Veja, antes de adaptarmos o mundo conforme nossa necessidade, os recursos eram escassos e as ameaças eram enormes para a sobrevivência. Hoje, me parece o contrário: os recursos são abundantes (me refiro a comida, por exemplo) e as ameaças são bem menores.
Sinek usa como exemplo organizações de alto nível hierárquico, como a Marinha e o Exército. Nestas organizações, com forte cultura e valores compartilhados, existe a compreensão da necessidade do trabalho em equipe, há uma grande confiança entre seus membros, um foco e diligência absurdos e os relacionamentos interpessoais são muito importantes para que a organização como um todo atinja seus objetivos. Na Marinha, os mais seniores comem por último nas refeições. Não porque lhes foi exigido, mas porque é tacitamente acordado: o verdadeiro preço da liderança é estar disposto a colocar as necessidades da sua equipe acima da sua própria.
O sentimento de pertencimento, os valores compartilhados e o senso profundo de empatia impactam amplamente a confiança, a cooperação e a resolução de problemas. Assim, a equipe fica mais atenta às ameaças externas, porque sabem que não há uma ameaça interna.
O que isso tem a ver com empresas, ou com o mercado?
Veja, como seres sociáveis, queremos trazer orgulho para nossa equipe, seja nossa família, nossos amigos, e sim, inclusive a empresa em que trabalhamos. É daí que vem toda a lógica da serotonina: é um hormônio que é liberado quando sentimos que nosso grupo se orgulha ou gosta de nós. Não é que gostamos da aprovação da nossa tribo: nós precisamos dela.
O sentimento de pertencimento numa companhia é importante justamente por isso: não é interessante que sua equipe trabalhe para receber seu dinheiro. É interessante que a equipe trabalhe para trazer orgulho para a própria equipe. Quando há um ambiente onde o líder protege seus liderados (de quaisquer ameaças que sejam) e eles se sentem seguros e escutados, as pessoas naturalmente cooperam e buscam fazer a companhia ficar cada vez maior - não só pelo incentivo financeiro, mas pelo sentimento de orgulho. O famoso ‘vestir a camisa da empresa’. Trabalhar com senso de obrigação vira trabalhar com senso de orgulho.

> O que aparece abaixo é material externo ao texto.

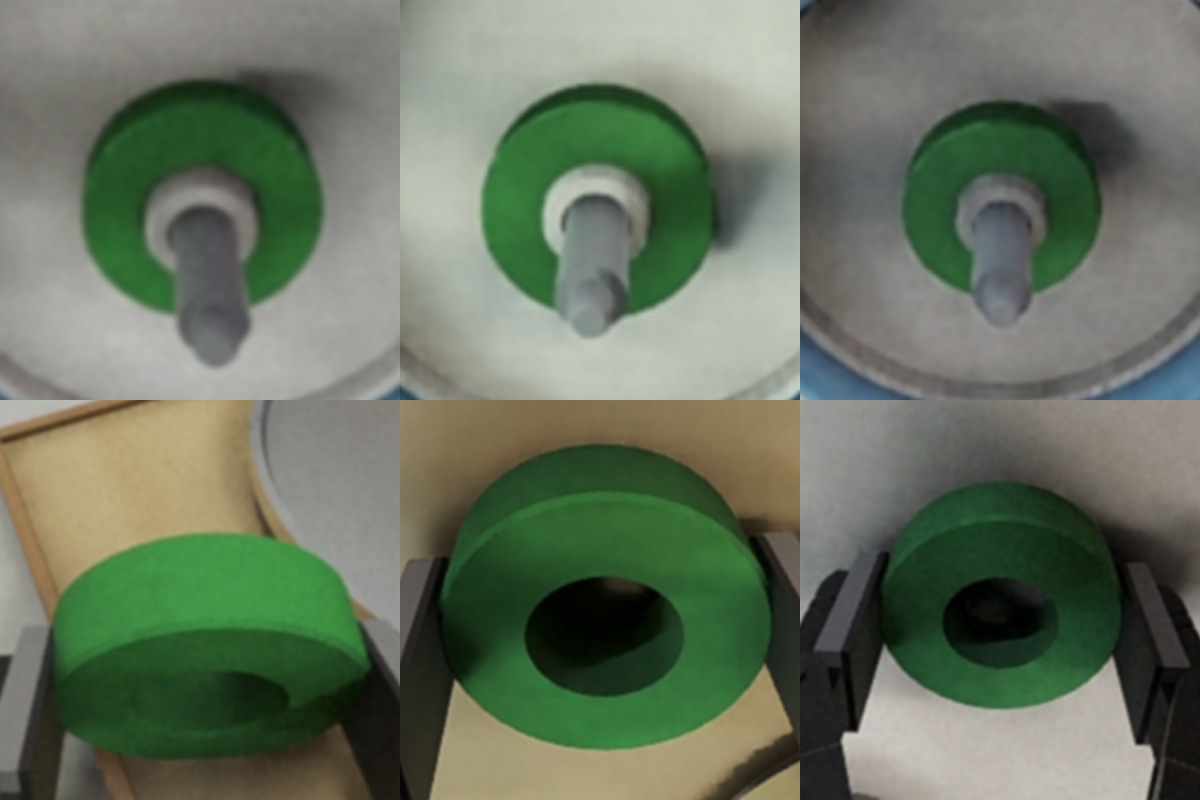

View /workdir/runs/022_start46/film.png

Já tive a experiência não tão agradável de ter um chefe que ‘governava’ pelo medo. Não por ser uma pessoa exigente - isso é natural ser - mas sim por ser habitual ver todo tipo de humilhação em reuniões de equipe, a nível profissional e pessoal, tendo por escusa uma personalidade excêntrica. Isso na minha breve experiência trabalhando com arte, isso na minha breve experiência trabalhando no mercado. O problema é que a maneira como se posiciona o líder, molda a cultura. Como se molda a cultura, se molda a companhia. Ser um líder que causa medo para sua própria equipe faz com que não haja sentimento de pertencimento. O ambiente de trabalho deixa de ser um ambiente em que você se sente valorizado e vira um ambiente que você tem medo. Em vez de se preocupar com o coletivo e com ser útil para o seu grupo para se sentir valorizado, você se preocupa consigo mesmo e em como não ser demitido todos os dias. Crítica, paranoia e egoísmo prevalecem nesse tipo de ambiente.

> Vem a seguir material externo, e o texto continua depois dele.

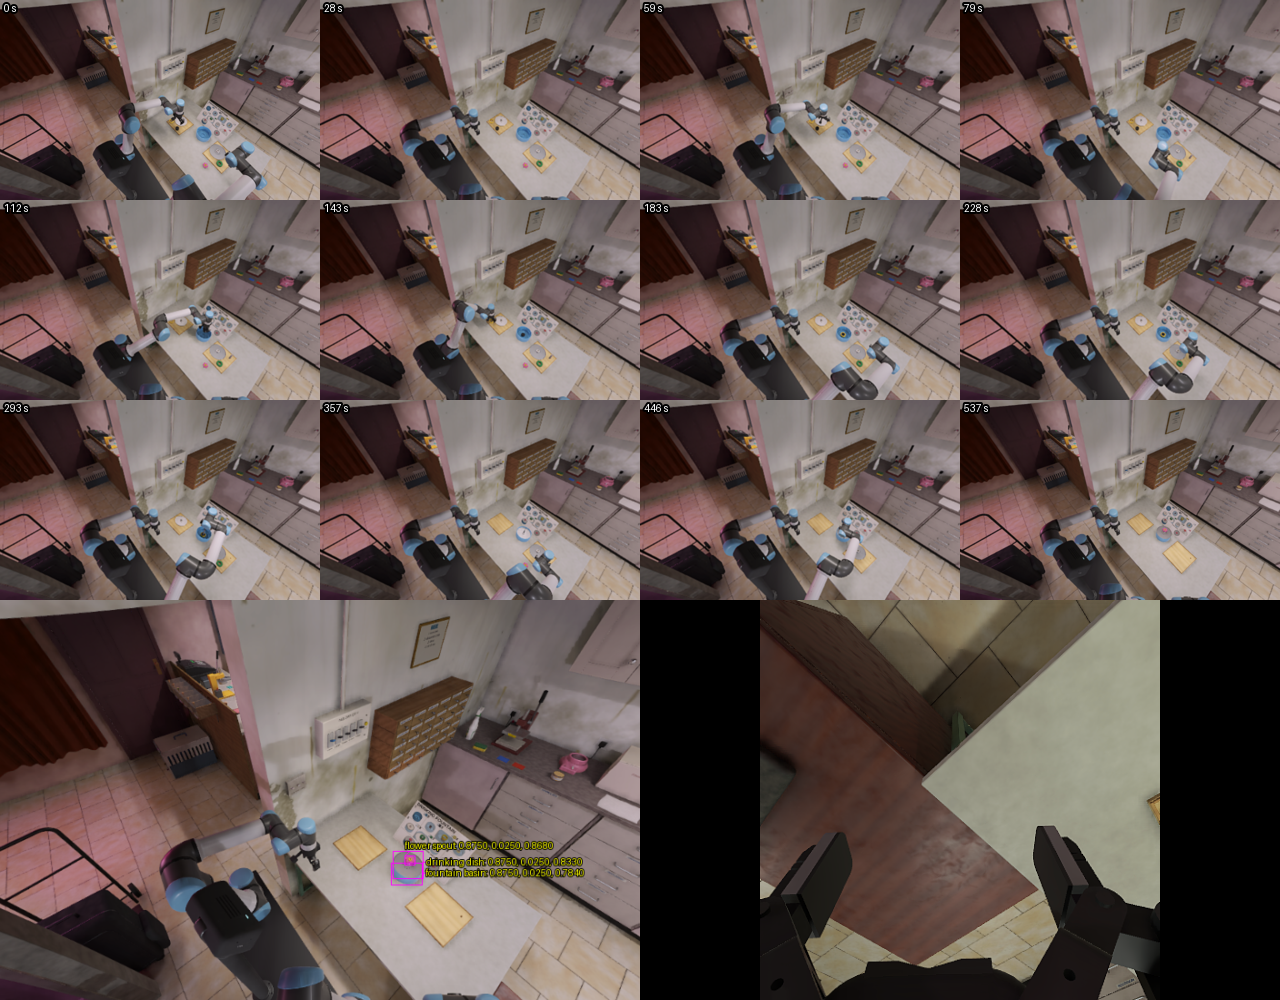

Um erro comum das grandes organizações, segundo Simon Sinek, é o fato de os líderes verem pessoas como uma commodity que deve ser administrada para ajudar a aumentar o lucro. Para ele, o correto é ver o dinheiro como a commodity que deve ser administrada para ajudar a fazer as pessoas da companhia crescerem. Quanto melhor a performance de uma organização em que as pessoas têm esse senso de pertencimento, mais combustível haverá para que as pessoas deem tudo de si para fazer a companhia crescer mais e mais e se sintam valorizadas - tem um efeito compounding gigantesco. Ver o dinheiro como um meio para fazer crescer as pessoas, e não o contrário, é fundamental para criar uma cultura corporativa em que as pessoas estejam obstinadas a trazer resultado.
Como sempre, quero te agradecer por abdicar de uma pequenina fração do seu ativo mais valioso.
Obrigada por ler!
Excelente texto! 👏👏
Parabéns Clara pelo ótimo texto sobre liderança, agregou muito em minha busca sobre o assunto.